Normally, you interact with an AI through chat, and it is like having a conversation. With this agentic approach, it is about giving instructions, and letting the AI do the work. It comes back to you with questions, or drafts, or finished products while you do something else. It feels like delegating a task rather than managing one.
As one example, I asked the AI to put together a lesson plan on the Great Gatsby for high school students, breaking it into readable chunks and then creating assignments and connections tied to the Common Core learning standard. I also asked it to put this all into a single spreadsheet for me. With a chatbot, I would have needed to direct the AI through each step, using it as a co-intelligence to develop a plan together. This was different. Once given the instructions, the AI went through the steps itself: it downloaded the book, it looked up lesson plans on the web, it opened a spreadsheet application and filled out an initial lesson plan, then it looked up Common Core standards, added revisions to the spreadsheet, and so on for multiple steps. The results are not bad (I checked and did not see obvious errors, but there may be some - more on reliability later int he post). Most importantly, I was presented finished drafts to comment on, not a process to manage. I simply delegated a complex task and walked away from my computer, checking back later to see what it did (the system is quite slow).
Would you like to play a game?
Because the AI is a smart, general-purpose system it can handle lots of tasks - it doesn’t need to be programmed to do them. Anthropic demonstrated the ability of these systems using coding, and the demo is worth watching. But to get a little bit better sense of the limits of the system, I tested it on a game, Paperclip Clicker, which, ironically, is about an AI that destroys humanity in its single-minded pursuit of making paperclips. The game is a clicker game, which means it starts simply, but new options appear as the game continues and the game increases in scale and complexity (it is pretty fun, you can try it at the link).

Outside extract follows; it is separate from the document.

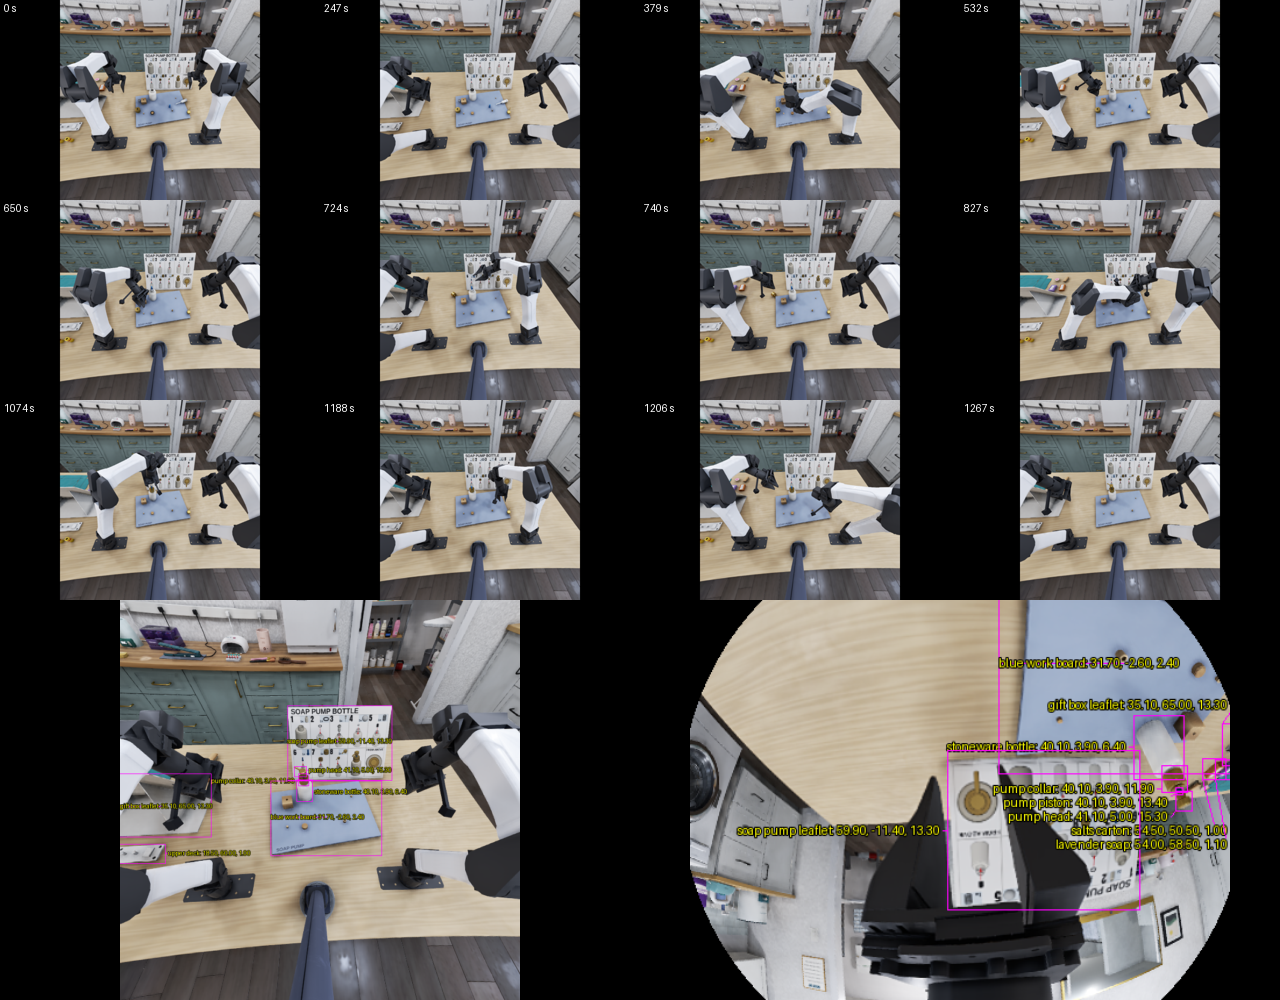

I gave the AI the URL of the game and told it to win. Simple. What happened is a good illustration of the strengths and weaknesses of these early agents. It immediately figured out what the game was, and began creating paperclips, which required it to click on the “make paperclip” button repeatedly while constantly taking screenshots to update itself and looking for new options to appear. Every 15 or so clicks, it would summarize its progress so far. You can see an example of that below.
But what made this interesting is that the AI had a strategy, and it was willing to revise it based on what it learned. I am not sure how that strategy was developed by the AI, but the plans were forward-looking across dozens of moves and insightful. For example, it assumed new features would appear when 50 paperclips were made. You can see, below, that it realized it was wrong and came up with a new strategy that it tested.
However, the AI made a mistake, though it did it in a relatively smart way. To do well in the game, you need to experiment with the price of paperclips - and the AI did that experiment! It changed prices upward - an A/B test. But it interpreted the results incorrectly, maximizing demand for paperclips versus revenue, and miscalculating profits. So, it kept the price low and kept clicking.
After a few dozen more paperclips, I got frustrated and interrupted, telling it to raise prices. It did, but then ran into the same math problem and overruled my decision. I had to try a few more times before it corrected its error.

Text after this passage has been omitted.